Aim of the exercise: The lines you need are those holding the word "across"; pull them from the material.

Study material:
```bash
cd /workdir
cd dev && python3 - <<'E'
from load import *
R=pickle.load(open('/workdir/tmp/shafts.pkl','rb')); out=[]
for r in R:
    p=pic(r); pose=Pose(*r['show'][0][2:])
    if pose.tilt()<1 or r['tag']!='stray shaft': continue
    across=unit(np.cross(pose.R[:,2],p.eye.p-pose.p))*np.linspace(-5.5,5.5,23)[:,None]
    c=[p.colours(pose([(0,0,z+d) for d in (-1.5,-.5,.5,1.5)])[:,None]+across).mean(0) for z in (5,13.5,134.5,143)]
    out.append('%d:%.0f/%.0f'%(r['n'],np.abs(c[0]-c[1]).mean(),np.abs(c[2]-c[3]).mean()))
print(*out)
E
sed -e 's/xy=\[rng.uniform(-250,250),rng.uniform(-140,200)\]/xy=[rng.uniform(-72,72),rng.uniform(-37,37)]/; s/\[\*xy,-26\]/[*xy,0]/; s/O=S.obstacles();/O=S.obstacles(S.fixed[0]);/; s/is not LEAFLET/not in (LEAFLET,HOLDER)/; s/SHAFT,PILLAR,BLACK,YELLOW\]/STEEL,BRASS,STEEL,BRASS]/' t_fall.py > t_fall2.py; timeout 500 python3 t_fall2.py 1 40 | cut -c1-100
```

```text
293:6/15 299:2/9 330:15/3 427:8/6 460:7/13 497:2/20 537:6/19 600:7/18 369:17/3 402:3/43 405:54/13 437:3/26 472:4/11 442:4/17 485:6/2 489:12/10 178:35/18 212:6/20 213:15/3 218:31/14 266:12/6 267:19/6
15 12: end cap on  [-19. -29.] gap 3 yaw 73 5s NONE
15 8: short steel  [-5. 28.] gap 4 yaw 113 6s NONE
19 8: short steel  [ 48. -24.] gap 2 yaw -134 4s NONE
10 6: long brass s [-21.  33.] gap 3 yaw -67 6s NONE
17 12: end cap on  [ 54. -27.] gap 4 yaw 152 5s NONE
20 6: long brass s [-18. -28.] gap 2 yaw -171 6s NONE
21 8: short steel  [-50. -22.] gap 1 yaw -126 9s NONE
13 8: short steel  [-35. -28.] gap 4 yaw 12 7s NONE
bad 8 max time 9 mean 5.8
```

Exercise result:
    across=unit(np.cross(pose.R[:,2],p.eye.p-pose.p))*np.linspace(-5.5,5.5,23)[:,None]
    c=[p.colours(pose([(0,0,z+d) for d in (-1.5,-.5,.5,1.5)])[:,None]+across).mean(0) for z in (5,13.5,134.5,143)]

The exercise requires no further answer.